神聖なる大日本帝国陸軍内で演じられる、喜劇というほかないわけのわからない出来事の数々を描いた本書に、これ以上のタイトルはないでしょう。
これは読んだ。
読んだきっかけは、ちくま文庫三島由紀夫か何かを読んで、うしろに数ページついている広告まで熟読したときに、神聖喜劇の紹介に出会った。
それがおもしろくて、分厚い文庫全5巻(だったと思う)を読む気になった。
今、その広告をみつけることができていないのだが、まあだいたいこんな感じだったと思う。
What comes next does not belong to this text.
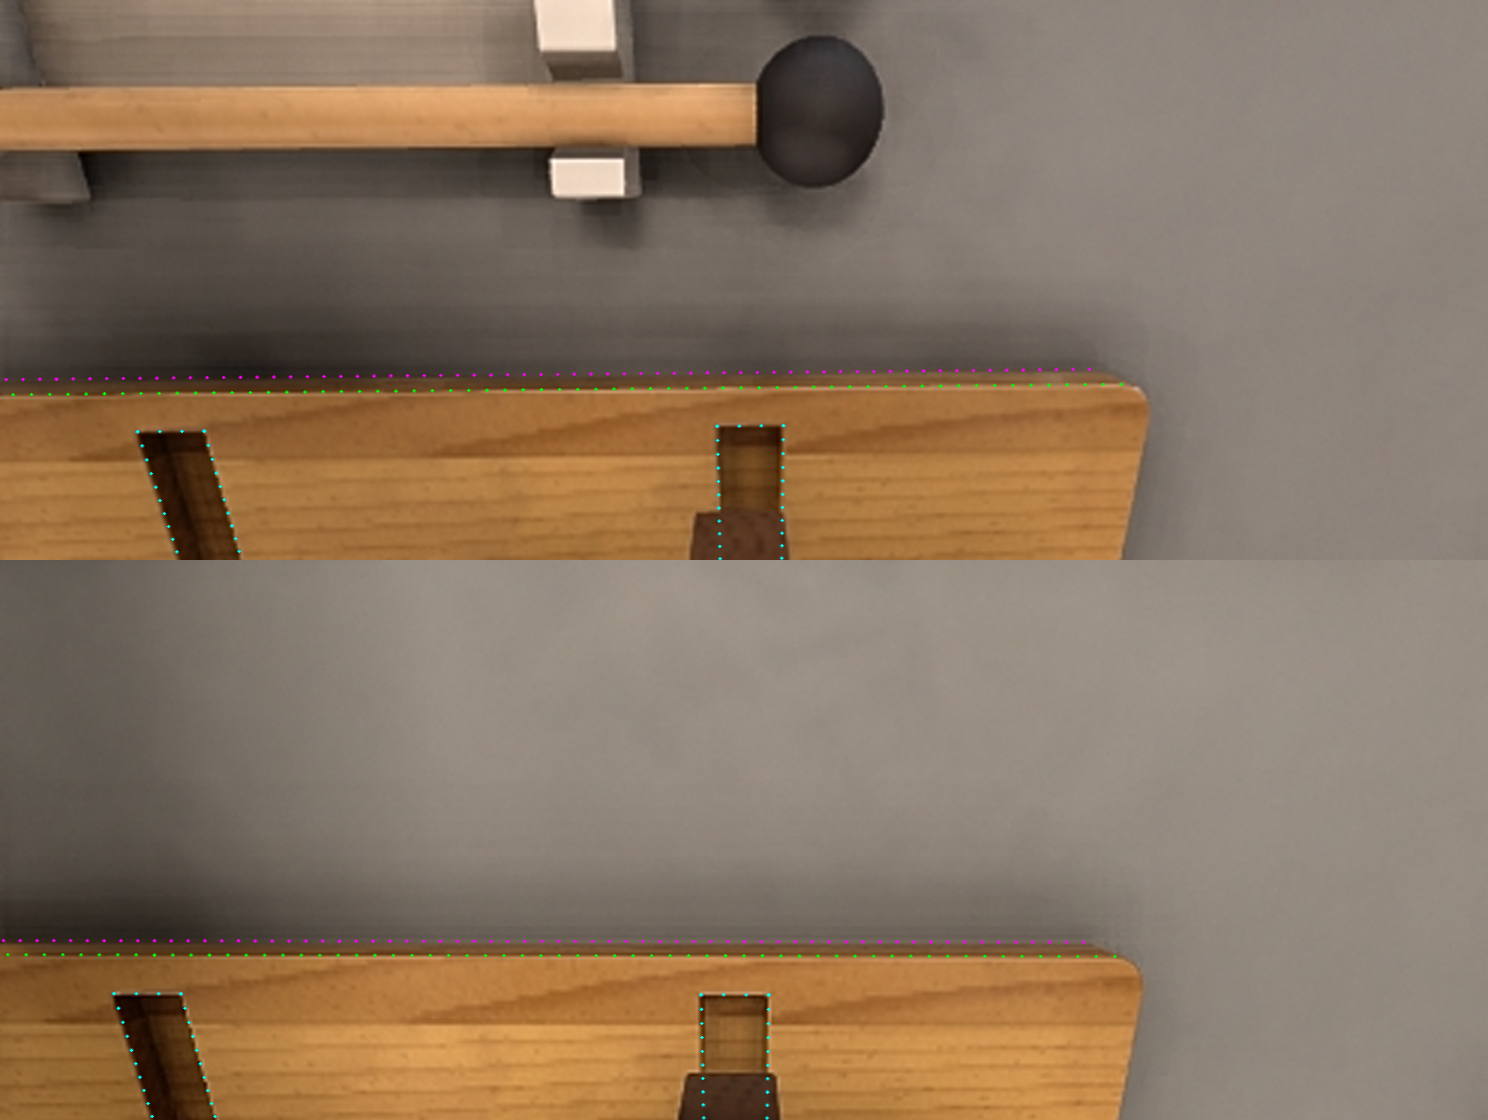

戦後日本が生んだ、スケールも内容も桁外れな〈笑い〉の文学巨篇! いよいよ登場。稀代の記憶力・論理力の持ち主・東堂二等兵の壮大な闘い。
(ちくま書房HPより)


とにかく、主人公の「稀代の記憶力」というのが笑えた。記憶力で戦うんですか?帝国陸軍の不条理と??というのがなんとも。。。
おもしろいのでぜひ読んでもらいたいが、出てくるうんちくは全て読み飛ばすようアドバイスしたい。
何ページにも亘ってうんちくが続くが、最初からあきらめて思い切ってページを繰ってもらいたい。
「こういう話題に対してこーーーんなに長々とうんちくを語ったんだなあ」と思えばそれでよい。それが大事。
(稀代の記憶力を発揮しているシーンだから)
読むほうがそりゃいいんだろうが、途中で挫折するくらいなら読むべきでない。というくらい長大。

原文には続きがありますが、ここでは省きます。